第21話 オルノーコ(アフラ・ベイン作)

書かせていただきます。


【簡単な作品紹介】

アフラ・ベインは、イギリス文学史上で、最初の女性職業作家と言われている。知る人ぞ知る作家さんだ。

代表作で、今回取り上げる「オルノーコ」は、イギリス文学史上、黒人奴隷を初めて主人公にした小説だ。これまた知る人ぞ知る名作。

というか、知らない人の方が多いと思う。それは悲しいので、今回、取り上げることにした。


【数行で読める、あらすじ】

主人公のオルノーコは、イモインダという女性と恋仲になり、結婚を誓い合う。

ところがオルノーコは戦場で罠には待って捕まり、戦争奴隷として売り出されてしまう。

二度と恋人と会えないかと思ったが、なんとイモインダも奴隷として売りに出されており、その売り先がオルノーコと同じであったので、二人は奇跡の再会を果たす。

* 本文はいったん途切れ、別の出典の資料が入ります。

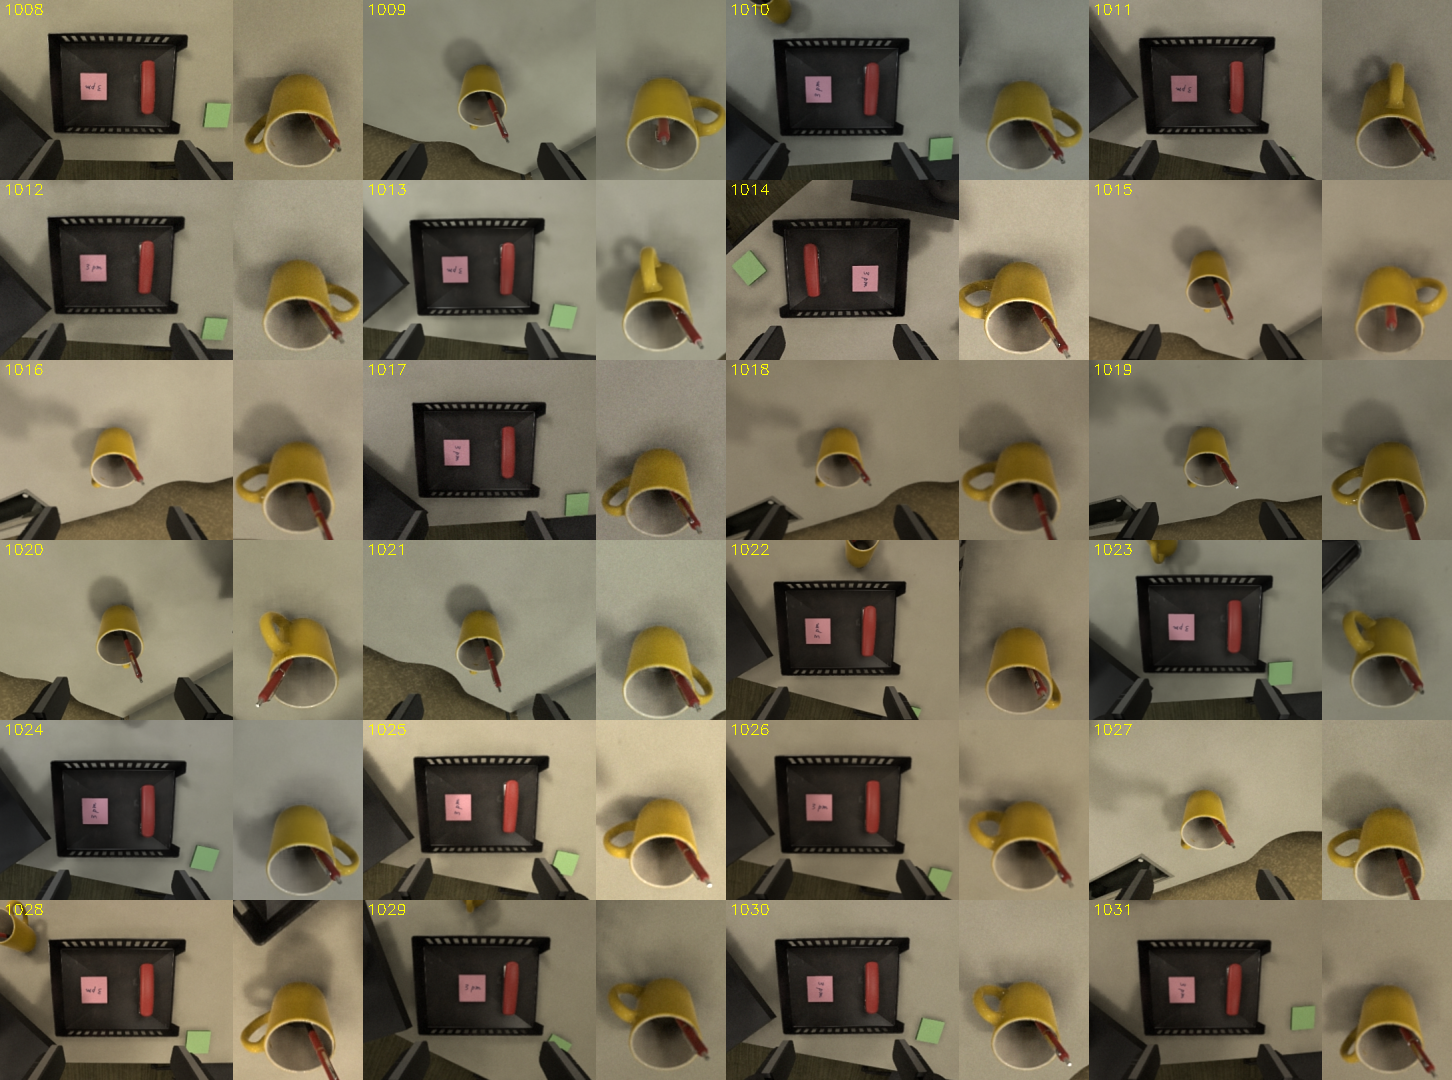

再会を喜び合う二人だったが、二人の前にオランダ帝国という、強大な敵が立ち塞がるのだった。

果たして二人の運命は。


と言うお話。


【作品の特徴】

作者が登場人物として出てきて、語り手を担当するという形式。


つまり作者が見聞きした話を小説にした、という体裁になっている。


こういう実録めいた小説の形式は、リアリティを出すために古典小説ではよく使われた技法だったりする。ドストエフスキーの白痴とかもそうだね。


物語の内容としては、やはり黒人奴隷を主人公にして、白人の植民地統治や奴隷貿易の非道やキリスト教の欺瞞を批判的に書いている点が、先駆的で良い。


現代でも通じるテーマであり、現代の読者でも興味と関心を持って読書ができる点は、素晴らしいところ。


作品が書かれた時代を考慮すると、作者の慧眼には恐れ入るばかりだ。



【作品の見どころ】

エンタメとして見ても、優れた点は多いかな。


主人公とヒロインと恋、戦場の描写などが話を盛り上げて、読者を飽きさせない。


十七世紀の植民地支配の様子が、リアリティあふれる筆致で書かれているので、歴史的な資料としても価値がある。


知名度の低さが信じられないほどの名作だから、興味を持った人は読んでみる事をお勧めするよ。


翻訳が岩波文庫で出てるから。



【終わりに】

今日の解説は、こんなところかな。異論や反論や要望があれば、感想に書いてね。加筆修正しますよ。


ちなみに、記事の内容や、取り上げる作品は、私の独断と偏見が強いので、あしからず。


それじゃ、今回はこんなところで、さよなら、さよなら、さよなら。